Aqui ditablanda foi uma palavra usada de forma maliciosa durante a ditadura, como se tivesse sido meio ditadura, o que não era, porque aqui se matou, sequestrou e torturou muito antes do que em outros países. Aqui arranjaram operações com a lógica da Operação Condor em 1970, cinco anos antes do batismo da Condor que aconteceu no Chile em novembro de 1975.
Em dezembro de 1970 o coronel Jefferson Jardim Osório foi sequestrado na Argentina, com a participação de militares brasileiros, o que está perfeitamente registrado em um documento originado na Embaixada do Brasil em Buenos Aires, em 1970. Um documento que foi encontrado pelo Página/12 há vários anos e que foi entregue por você.
Este caso, que não foi o único caso de sequestro fora das fronteiras antes da Condor ser sacramentada no Chile, nos demonstra que a repressão no Brasil foi realizada de uma forma mais disfarçada, mas não por isso mais branda. Ou seja, não houve uma “ditadura branda” aqui.

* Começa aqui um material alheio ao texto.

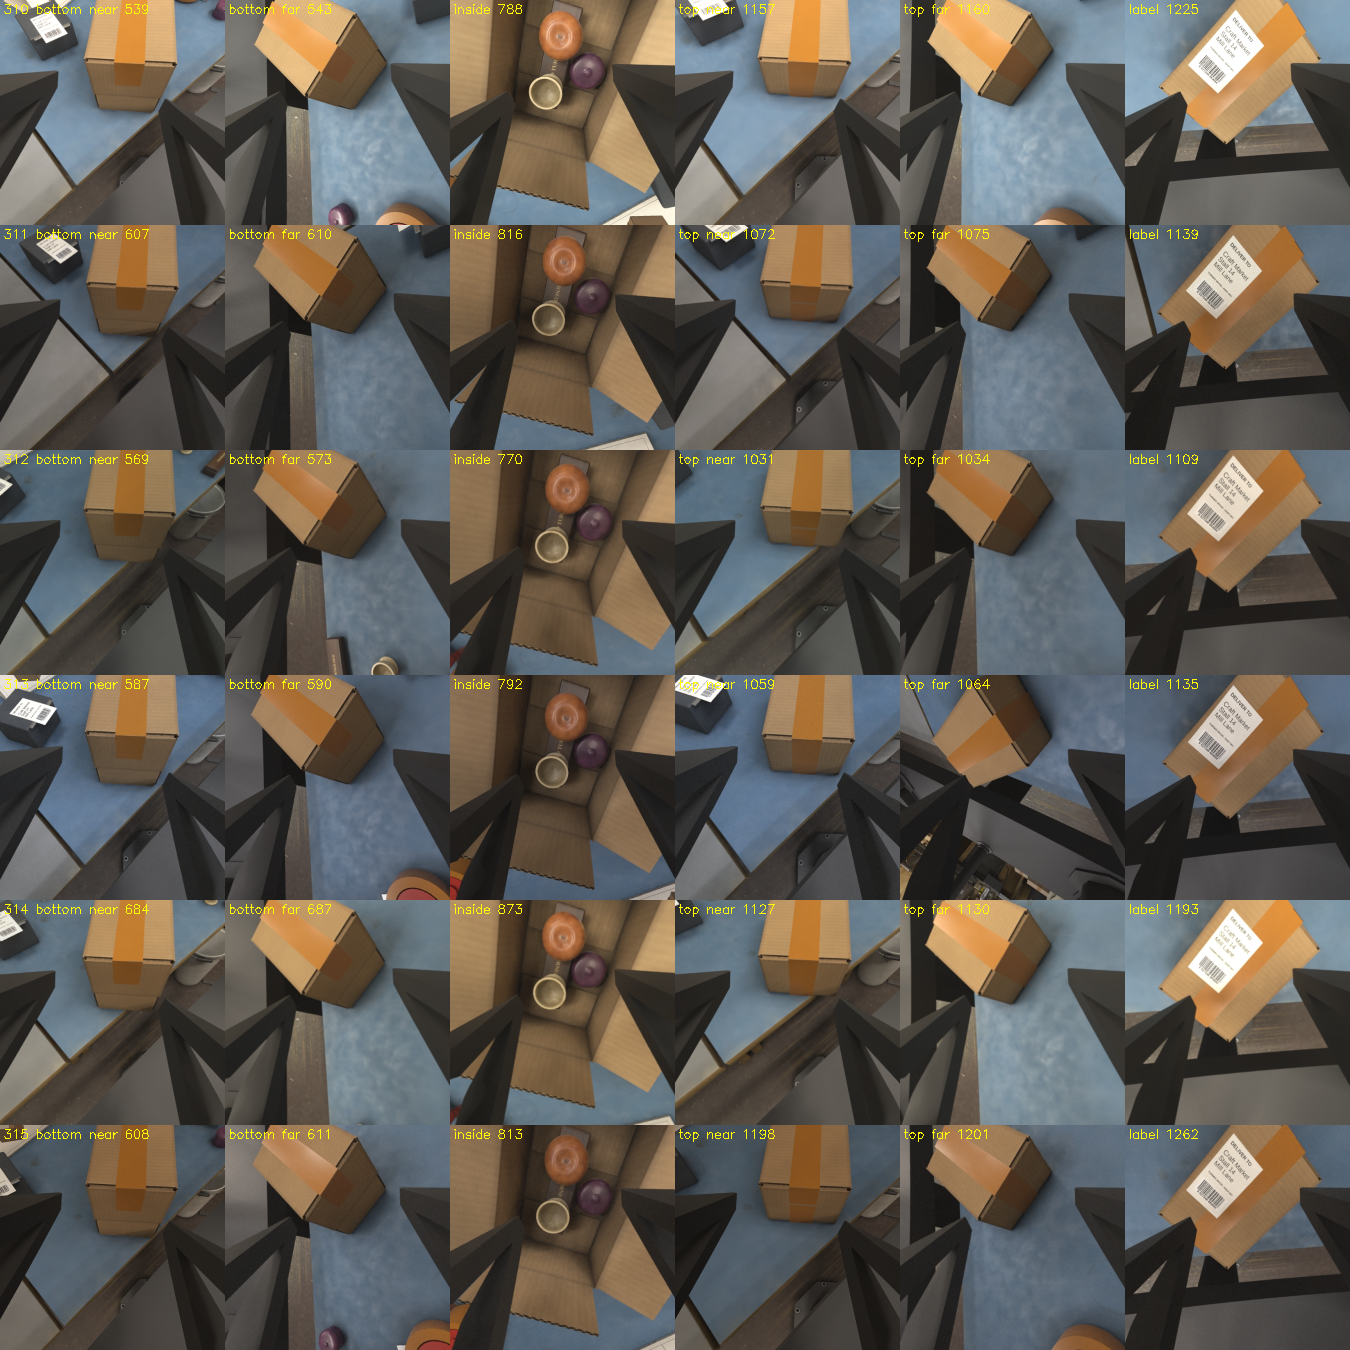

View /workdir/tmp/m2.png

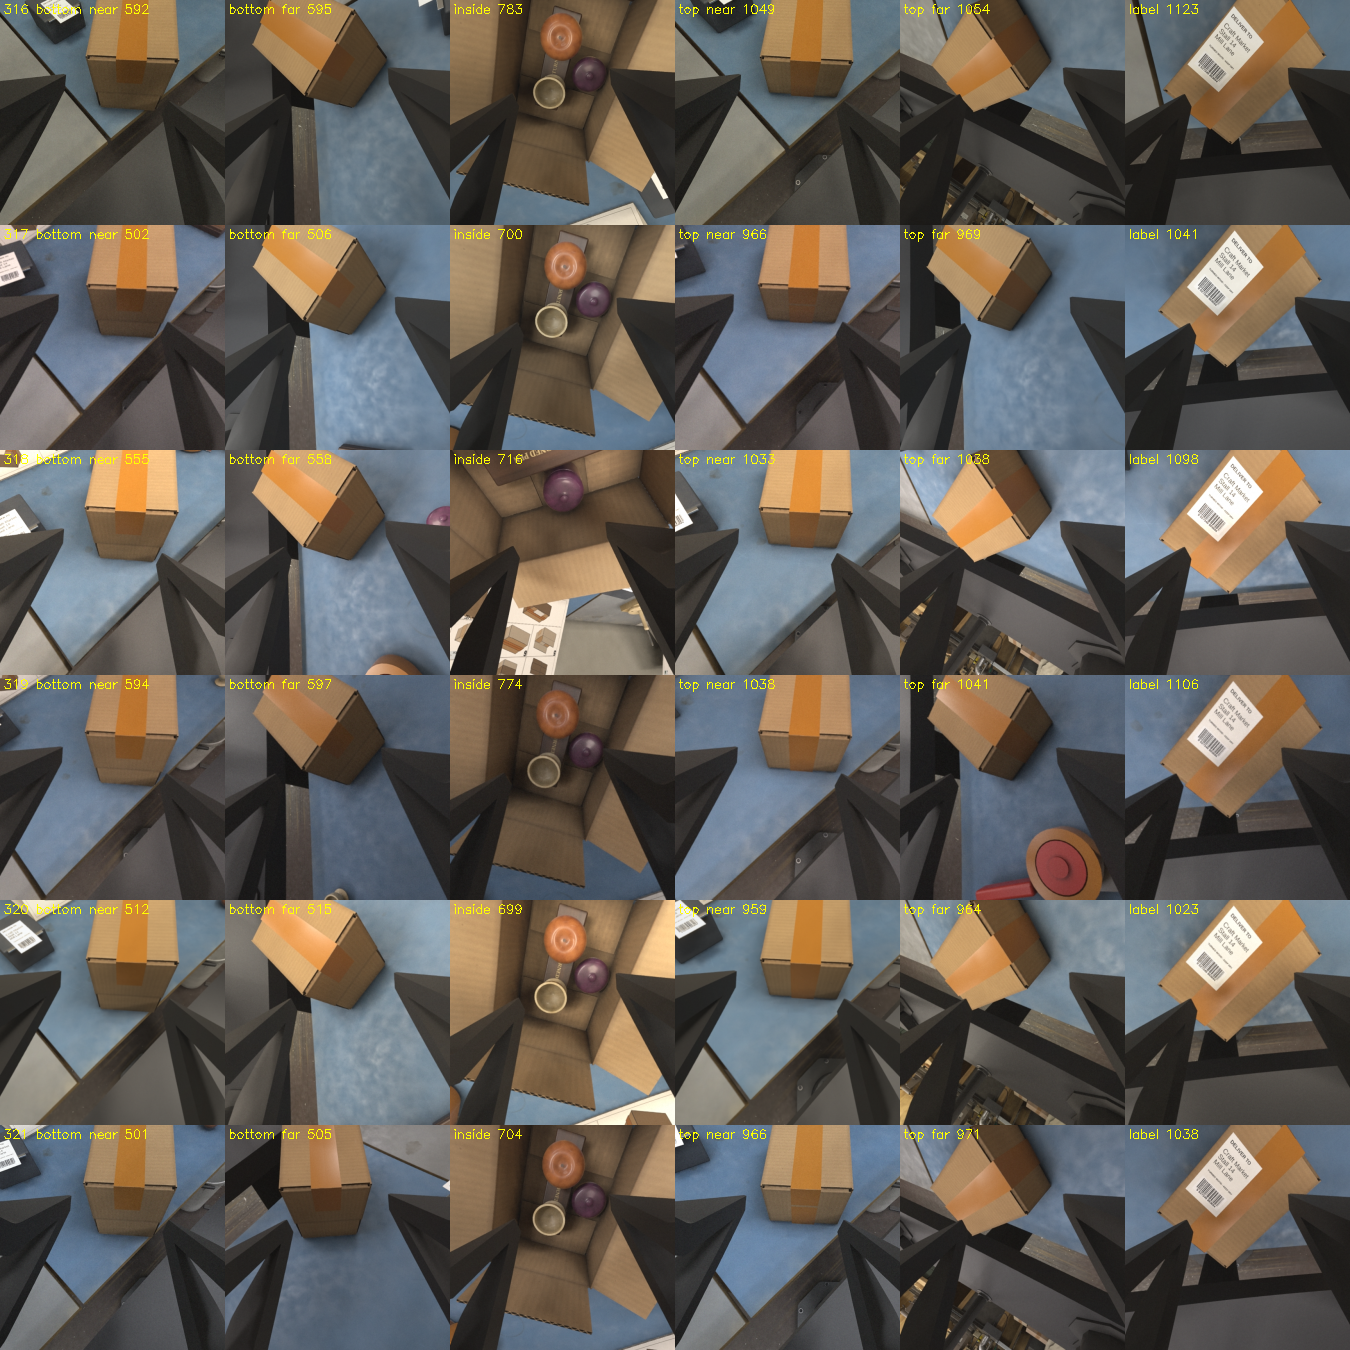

Agora, voltemos ao presente. Durante todos estes anos, os militares foram muito persistentes ao impedir que se soubesse o que eles fizeram, e agora as Forças Armadas têm uma boa imagem na opinião pública, ou em uma parcela significativa dela, e estão cada vez mais presentes em um governo cada vez mais inexistente como é o de Temer. Estamos diante de um governo que ninguém sabe se vai acabar e que chama os militares para resolver a rebelião nas prisões, para o patrulhamento durante os Jogos Olímpicos, para reuniões de segurança interna, para atuar na inteligência interna. Para quase tudo.
É plausível pensar no retorno dos militares?
Eu não sei o que vai acontecer, não acho que chegaremos ao extremo de os militares ocuparem o governo, isso realmente não me parece possível. Mas repito: os militares estão ocupando posições cada vez mais fundamentais e, assim, poderia se chegar a um sistema ditatorial, embora não o chamem de ditadura.
E a verdade é que esse processo vem ocorrendo desde o governo da presidenta Dilma, quando o Ministério da Defesa baixou uma resolução autorizando os militares a agir nas ruas durante as manifestações de 2013. Depois, na Copa do Mundo de 2014, a presidenta permitiu que os militares usem as redes sociais para espionagem e até mesmo um general disse que usava a mesma tecnologia que a NSA dos EUA.
Em seguida, chega Temer e esta carta branca à participação militar na repressão política fica mais descarada.
Eu diria o seguinte: temos um governo autoritário com uma democracia enfraquecida, tudo isso nos coloca no limiar de uma ditadura, que pode vir dentro de qualquer pacote institucional.